Molestowanie, rozwód, zdrada, emigracja, choroby – wielu by się nie podniosło. Ania trzymała się na powierzchni. Dla syna, dla samej siebie. By pokazać, że można wygrać, mimo że dla świata jest się na straconej pozycji. Stanęła w prawdziwe, szukała pomocy, odnalazła siebie.

Uśmiech i przebaczenie – jej oręża na drodze do spokojniejszego życia. Do spełniania marzeń. Do tworzenia rodziny, o której zawsze marzyła.

Przebacza codziennie rano. Przebacza, kładąc się do łóżka. Modli się za tych, którzy rzucają jej kłody pod nogi. Modli się za tych, których kocha i tych, którzy jej miłości nie odwzajemniają.

Anna Niemczynow z typowymi dla siebie humorem i bezpośredniością, czułością, uśmiechem i miłością, opisuje skrawki swojego życia. Miałam wrażenie, że nie czytam, a siedzę obok Ani przy kawie i słucham jej opowieści.

Pisarka zaprasza nas w podróż do przeszłości, pokazuje to, co dzieje się tu i teraz.
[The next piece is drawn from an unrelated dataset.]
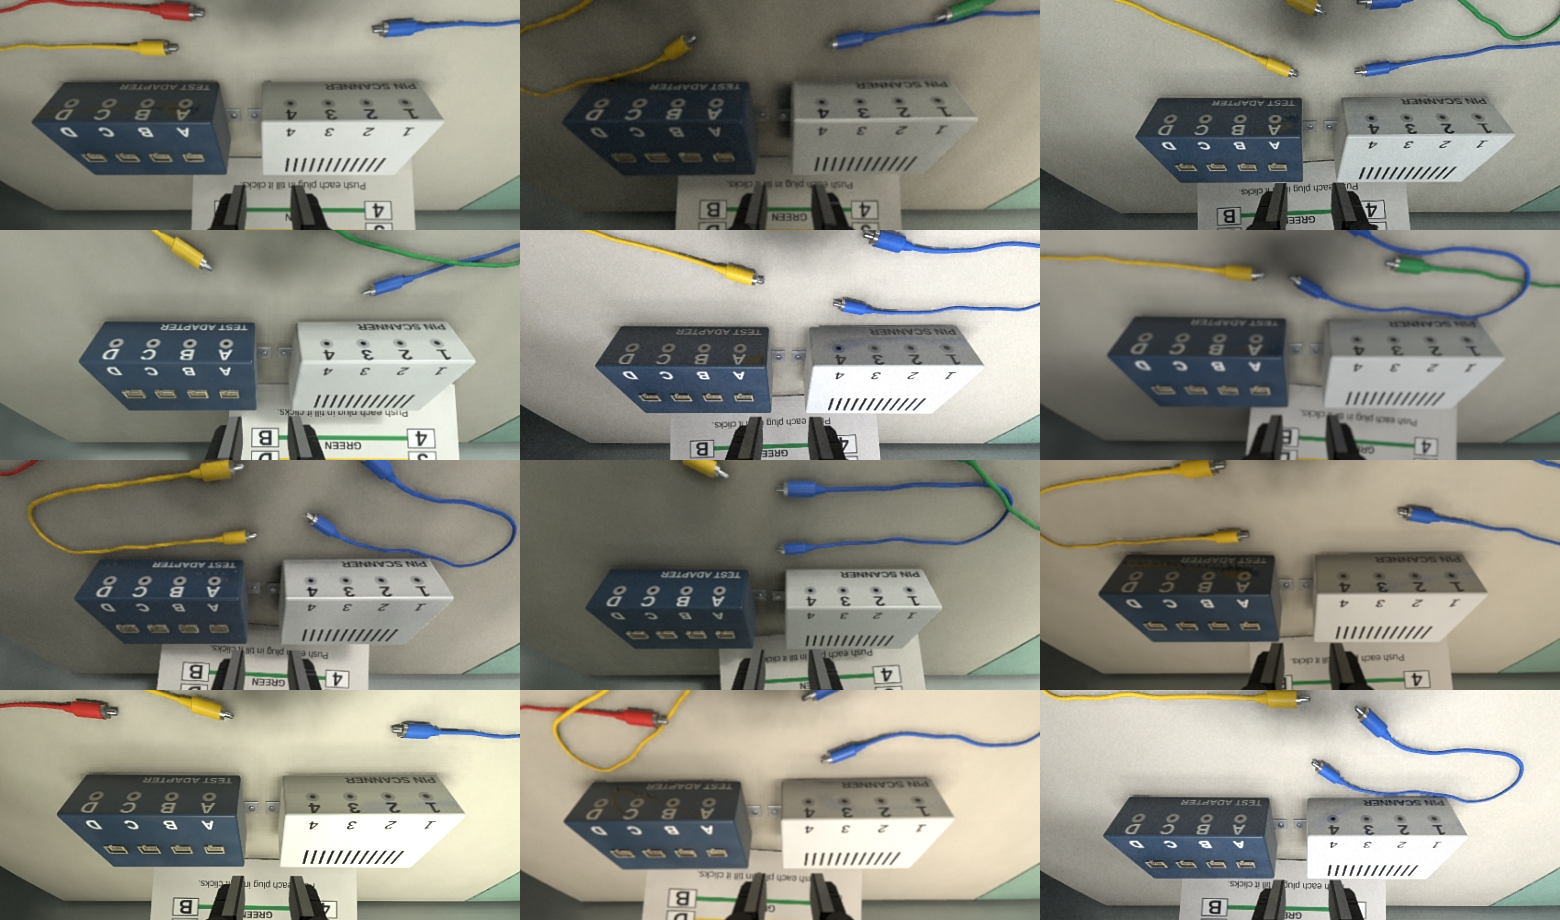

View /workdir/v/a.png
Każdą z opowieści o kolejnych puzzlach tworzących życie, uzupełnia modlitwą i zdjęciami z prywatnego archiwum. Niczego się nie wstydzi, nie ma tematów tabu. Dzieli się historią marzycielki, która wędrowała i wciąż wędruje po swoje marzenia.

„Ciche cuda”, jak głosi podtytuł, powstały z zachwytu nad życiem. Mimo opisywanych tragedii, trudności, ten zachwyt i charakterystyczny uśmiech Ani czuć z każdej strony. To motywuje. Daje nadzieję. I zaprasza do odbycia własnej podróży. Bo przecież, jak śpiewał klasyk, życie cudem jest. Pytanie tylko, czy każdego dnia umiemy docenić ten cud?
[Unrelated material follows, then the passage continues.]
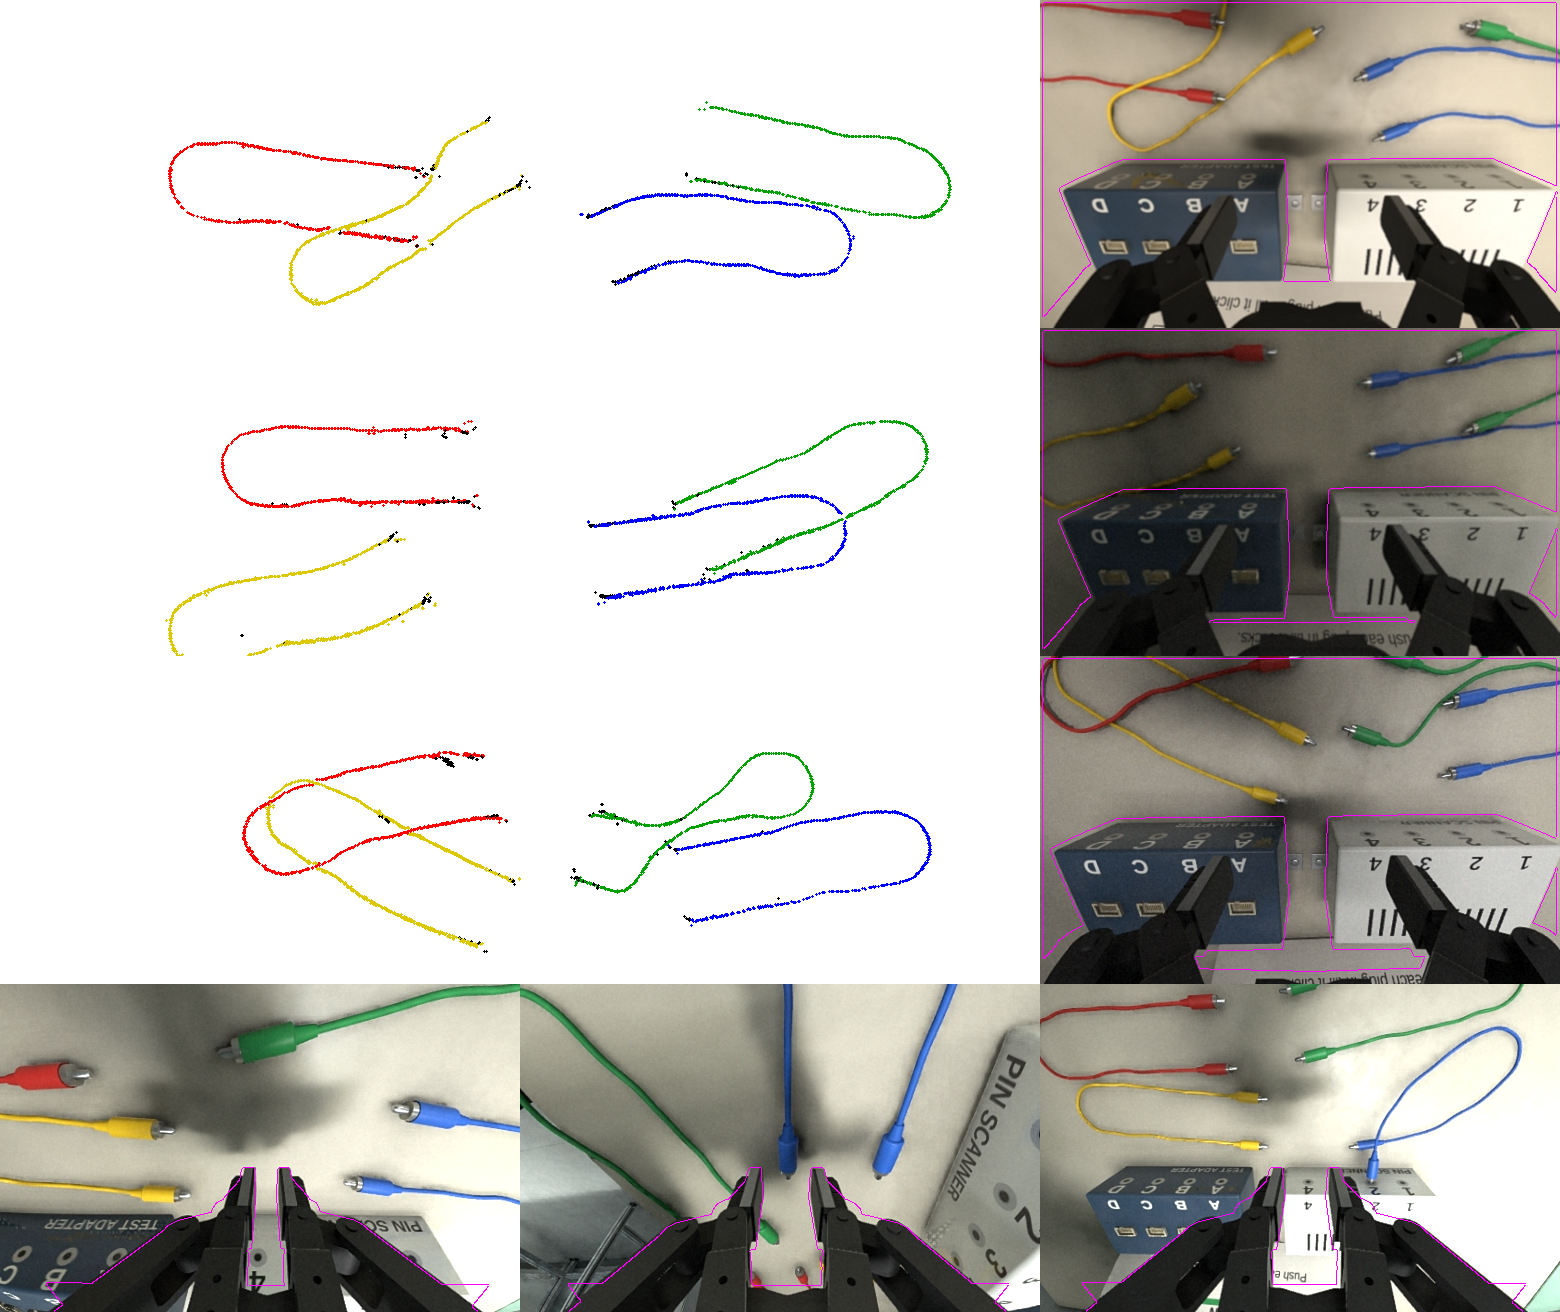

Aniu, dziękuję Ci za to ogromne świadectwo wiary, nadziei i miłości. Wiary w Boga i w swoje marzenia. Nadziei na lepsze jutro. Miłości do ludzi, świata, pasji. Kojarzysz mi się z szerokim uśmiechem i ramionami, które na Targach Książki tulą tak, jakby się miał skończyć świat. Czułam, że nosisz na swoich barkach historię. Nie spodziewałam się, że aż tyle historii. Tym bardziej dziękuję, że podzieliłaś się swoją opowieścią. Swoją drogą, którą tworzą ciche cuda.

Będę wracać do tej książki. Nie tylko do pogrubionych w druku cytatów. Mam zdania i opowieści, które trafiły mnie prosto w serce. I przypomniały, jak ogromnym cudem jest moje życie. Mam nadzieję, że i dla Ciebie staną się inspiracją do radości z codzienności.